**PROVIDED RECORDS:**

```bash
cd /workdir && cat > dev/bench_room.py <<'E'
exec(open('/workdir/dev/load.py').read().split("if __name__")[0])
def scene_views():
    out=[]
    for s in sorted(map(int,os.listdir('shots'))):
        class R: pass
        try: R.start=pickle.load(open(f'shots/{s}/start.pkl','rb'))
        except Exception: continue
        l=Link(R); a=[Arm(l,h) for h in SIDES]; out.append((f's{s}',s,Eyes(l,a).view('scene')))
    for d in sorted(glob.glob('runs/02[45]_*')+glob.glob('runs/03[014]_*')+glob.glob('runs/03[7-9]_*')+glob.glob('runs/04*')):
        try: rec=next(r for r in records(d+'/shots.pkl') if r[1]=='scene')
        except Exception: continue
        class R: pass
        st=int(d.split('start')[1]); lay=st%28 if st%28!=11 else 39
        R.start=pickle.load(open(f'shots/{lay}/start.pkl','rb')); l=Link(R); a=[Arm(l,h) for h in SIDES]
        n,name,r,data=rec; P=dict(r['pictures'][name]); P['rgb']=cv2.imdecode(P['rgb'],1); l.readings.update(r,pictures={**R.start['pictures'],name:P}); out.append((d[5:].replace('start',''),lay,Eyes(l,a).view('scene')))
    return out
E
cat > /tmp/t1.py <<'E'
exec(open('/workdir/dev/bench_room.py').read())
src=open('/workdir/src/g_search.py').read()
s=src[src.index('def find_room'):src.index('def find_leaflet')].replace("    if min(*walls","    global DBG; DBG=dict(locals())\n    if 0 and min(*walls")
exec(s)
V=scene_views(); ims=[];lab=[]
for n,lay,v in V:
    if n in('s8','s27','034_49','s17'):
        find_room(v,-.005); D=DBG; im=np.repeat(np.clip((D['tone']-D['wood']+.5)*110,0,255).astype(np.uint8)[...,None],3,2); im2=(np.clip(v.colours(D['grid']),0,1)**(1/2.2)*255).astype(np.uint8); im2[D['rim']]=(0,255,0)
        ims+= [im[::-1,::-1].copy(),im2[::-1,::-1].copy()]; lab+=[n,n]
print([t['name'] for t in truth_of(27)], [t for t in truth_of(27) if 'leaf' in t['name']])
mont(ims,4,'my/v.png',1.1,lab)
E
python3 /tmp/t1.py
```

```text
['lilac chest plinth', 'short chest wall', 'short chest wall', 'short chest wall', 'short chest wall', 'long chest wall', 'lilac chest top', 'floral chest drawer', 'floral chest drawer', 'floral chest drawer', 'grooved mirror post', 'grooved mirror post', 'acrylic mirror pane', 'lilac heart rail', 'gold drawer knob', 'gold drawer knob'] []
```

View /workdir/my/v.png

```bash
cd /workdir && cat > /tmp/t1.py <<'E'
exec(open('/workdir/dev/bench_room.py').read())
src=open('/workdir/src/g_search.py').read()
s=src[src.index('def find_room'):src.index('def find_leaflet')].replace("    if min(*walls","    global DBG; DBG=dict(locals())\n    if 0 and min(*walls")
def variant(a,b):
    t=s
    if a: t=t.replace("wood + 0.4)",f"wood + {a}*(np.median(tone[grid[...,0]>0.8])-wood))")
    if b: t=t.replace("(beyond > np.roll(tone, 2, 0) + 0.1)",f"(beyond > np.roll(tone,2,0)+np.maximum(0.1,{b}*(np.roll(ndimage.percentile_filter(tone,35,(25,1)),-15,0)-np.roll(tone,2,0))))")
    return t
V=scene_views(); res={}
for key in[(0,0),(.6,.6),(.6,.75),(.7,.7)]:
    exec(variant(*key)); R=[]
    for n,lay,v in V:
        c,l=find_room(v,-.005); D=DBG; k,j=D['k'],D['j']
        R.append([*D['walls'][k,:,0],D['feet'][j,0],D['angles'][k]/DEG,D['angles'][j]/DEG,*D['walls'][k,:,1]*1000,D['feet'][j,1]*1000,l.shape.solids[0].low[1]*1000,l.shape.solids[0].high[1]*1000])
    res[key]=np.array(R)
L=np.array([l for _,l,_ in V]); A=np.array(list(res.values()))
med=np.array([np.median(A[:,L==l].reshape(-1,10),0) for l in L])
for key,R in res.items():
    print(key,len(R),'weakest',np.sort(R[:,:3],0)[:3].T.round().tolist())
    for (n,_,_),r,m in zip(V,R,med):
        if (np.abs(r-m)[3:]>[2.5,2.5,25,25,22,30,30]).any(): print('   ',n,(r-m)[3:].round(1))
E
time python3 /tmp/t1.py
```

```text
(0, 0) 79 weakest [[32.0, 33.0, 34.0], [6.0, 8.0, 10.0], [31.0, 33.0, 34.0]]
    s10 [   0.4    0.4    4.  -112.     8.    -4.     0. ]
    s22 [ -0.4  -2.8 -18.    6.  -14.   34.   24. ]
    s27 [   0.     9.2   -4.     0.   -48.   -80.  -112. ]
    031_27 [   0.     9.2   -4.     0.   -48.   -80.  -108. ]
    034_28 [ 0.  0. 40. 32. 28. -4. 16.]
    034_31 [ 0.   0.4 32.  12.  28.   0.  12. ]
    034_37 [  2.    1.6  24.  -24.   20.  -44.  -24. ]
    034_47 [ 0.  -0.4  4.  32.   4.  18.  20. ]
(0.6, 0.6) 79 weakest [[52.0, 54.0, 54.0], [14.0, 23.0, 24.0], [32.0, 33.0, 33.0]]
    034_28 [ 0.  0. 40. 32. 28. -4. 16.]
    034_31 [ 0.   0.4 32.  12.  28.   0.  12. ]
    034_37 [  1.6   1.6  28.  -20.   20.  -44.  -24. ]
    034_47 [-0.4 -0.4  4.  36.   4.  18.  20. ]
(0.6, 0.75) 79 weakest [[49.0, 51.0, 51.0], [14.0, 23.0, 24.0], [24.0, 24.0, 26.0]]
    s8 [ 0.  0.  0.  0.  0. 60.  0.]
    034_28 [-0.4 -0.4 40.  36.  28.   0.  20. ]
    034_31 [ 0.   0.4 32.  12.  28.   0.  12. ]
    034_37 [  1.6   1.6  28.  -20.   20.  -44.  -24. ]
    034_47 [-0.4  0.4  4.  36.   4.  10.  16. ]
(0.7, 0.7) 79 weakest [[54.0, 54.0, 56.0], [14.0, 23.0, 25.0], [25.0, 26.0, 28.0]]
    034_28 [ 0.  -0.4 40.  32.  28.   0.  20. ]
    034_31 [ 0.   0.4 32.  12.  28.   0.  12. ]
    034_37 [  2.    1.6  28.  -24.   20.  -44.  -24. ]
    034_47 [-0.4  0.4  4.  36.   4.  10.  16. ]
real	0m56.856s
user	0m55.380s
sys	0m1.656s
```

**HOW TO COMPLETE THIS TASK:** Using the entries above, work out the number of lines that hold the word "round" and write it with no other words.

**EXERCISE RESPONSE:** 2